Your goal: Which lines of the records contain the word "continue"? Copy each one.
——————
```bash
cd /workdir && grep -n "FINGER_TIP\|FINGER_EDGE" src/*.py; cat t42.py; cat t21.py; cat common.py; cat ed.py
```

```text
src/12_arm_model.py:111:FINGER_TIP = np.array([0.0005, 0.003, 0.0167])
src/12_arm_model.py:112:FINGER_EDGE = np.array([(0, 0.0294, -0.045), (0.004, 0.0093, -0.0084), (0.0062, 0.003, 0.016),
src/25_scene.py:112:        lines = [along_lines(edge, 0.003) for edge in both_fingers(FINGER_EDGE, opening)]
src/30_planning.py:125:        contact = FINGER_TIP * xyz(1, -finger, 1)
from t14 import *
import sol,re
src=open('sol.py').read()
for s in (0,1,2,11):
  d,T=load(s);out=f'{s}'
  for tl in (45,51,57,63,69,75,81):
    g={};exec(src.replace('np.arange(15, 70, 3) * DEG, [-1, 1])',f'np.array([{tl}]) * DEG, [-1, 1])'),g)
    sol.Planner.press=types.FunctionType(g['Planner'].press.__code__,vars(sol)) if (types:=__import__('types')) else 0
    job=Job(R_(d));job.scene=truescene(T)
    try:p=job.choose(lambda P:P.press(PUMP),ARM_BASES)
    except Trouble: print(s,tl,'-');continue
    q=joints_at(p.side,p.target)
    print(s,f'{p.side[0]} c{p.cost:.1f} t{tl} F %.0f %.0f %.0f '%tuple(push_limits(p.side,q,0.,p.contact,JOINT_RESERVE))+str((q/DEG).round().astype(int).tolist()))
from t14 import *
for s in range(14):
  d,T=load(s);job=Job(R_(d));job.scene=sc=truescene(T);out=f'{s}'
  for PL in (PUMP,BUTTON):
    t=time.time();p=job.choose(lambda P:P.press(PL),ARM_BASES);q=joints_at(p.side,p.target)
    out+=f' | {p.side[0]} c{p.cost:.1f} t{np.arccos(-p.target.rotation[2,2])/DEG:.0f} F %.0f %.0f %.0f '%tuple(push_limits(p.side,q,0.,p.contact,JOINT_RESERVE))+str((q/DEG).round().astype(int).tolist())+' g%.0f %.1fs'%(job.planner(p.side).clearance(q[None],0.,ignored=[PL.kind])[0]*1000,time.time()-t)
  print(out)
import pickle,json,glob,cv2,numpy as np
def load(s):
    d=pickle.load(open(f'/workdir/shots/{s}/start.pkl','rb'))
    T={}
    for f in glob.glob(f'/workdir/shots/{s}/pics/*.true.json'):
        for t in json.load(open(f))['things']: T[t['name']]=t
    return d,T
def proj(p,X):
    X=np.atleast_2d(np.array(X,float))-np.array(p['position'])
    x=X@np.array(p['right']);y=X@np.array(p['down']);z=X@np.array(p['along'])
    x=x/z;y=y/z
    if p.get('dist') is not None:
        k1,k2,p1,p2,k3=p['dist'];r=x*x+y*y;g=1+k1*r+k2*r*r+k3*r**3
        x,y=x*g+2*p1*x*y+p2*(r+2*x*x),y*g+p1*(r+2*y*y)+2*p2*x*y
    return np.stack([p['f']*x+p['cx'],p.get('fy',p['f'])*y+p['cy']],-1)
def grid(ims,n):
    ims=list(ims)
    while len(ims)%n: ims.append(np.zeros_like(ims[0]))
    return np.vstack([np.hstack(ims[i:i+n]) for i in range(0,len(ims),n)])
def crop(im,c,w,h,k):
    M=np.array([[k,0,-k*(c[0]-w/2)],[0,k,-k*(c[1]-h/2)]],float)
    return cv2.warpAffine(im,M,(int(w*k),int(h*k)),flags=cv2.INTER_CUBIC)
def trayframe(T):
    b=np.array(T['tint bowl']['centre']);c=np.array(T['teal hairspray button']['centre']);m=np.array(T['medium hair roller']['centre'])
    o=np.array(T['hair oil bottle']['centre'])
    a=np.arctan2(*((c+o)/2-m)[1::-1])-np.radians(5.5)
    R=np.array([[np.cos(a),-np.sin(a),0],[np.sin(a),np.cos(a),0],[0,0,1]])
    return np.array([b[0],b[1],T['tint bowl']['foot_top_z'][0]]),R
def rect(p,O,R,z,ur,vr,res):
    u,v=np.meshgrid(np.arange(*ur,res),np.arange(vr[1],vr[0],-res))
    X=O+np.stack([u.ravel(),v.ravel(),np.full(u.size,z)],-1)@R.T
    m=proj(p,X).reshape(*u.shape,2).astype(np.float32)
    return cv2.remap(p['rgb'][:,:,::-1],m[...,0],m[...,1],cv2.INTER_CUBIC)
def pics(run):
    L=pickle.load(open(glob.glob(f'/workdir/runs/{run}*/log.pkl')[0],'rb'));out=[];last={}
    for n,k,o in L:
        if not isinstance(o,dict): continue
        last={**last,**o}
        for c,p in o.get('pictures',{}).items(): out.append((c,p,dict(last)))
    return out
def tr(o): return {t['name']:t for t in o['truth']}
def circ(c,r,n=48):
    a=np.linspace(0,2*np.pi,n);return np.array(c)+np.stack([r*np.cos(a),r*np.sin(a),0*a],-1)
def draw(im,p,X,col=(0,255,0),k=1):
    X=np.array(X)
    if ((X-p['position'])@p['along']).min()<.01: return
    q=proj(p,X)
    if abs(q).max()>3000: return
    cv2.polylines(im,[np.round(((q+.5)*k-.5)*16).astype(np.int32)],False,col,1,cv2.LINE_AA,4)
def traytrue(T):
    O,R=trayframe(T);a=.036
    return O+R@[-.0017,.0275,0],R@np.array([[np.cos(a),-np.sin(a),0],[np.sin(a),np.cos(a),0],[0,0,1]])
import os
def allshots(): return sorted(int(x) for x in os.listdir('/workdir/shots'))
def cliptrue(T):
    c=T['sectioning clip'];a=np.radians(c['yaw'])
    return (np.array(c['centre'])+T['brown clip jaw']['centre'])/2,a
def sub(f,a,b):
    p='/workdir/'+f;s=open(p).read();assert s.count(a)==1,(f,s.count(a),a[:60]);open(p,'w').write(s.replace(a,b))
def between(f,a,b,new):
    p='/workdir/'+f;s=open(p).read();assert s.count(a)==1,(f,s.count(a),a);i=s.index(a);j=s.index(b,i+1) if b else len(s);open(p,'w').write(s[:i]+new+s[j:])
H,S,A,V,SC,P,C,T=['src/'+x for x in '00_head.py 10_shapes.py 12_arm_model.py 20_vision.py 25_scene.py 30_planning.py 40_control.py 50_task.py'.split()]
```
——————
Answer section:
    except Trouble: print(s,tl,'-');continue
        if not isinstance(o,dict): continue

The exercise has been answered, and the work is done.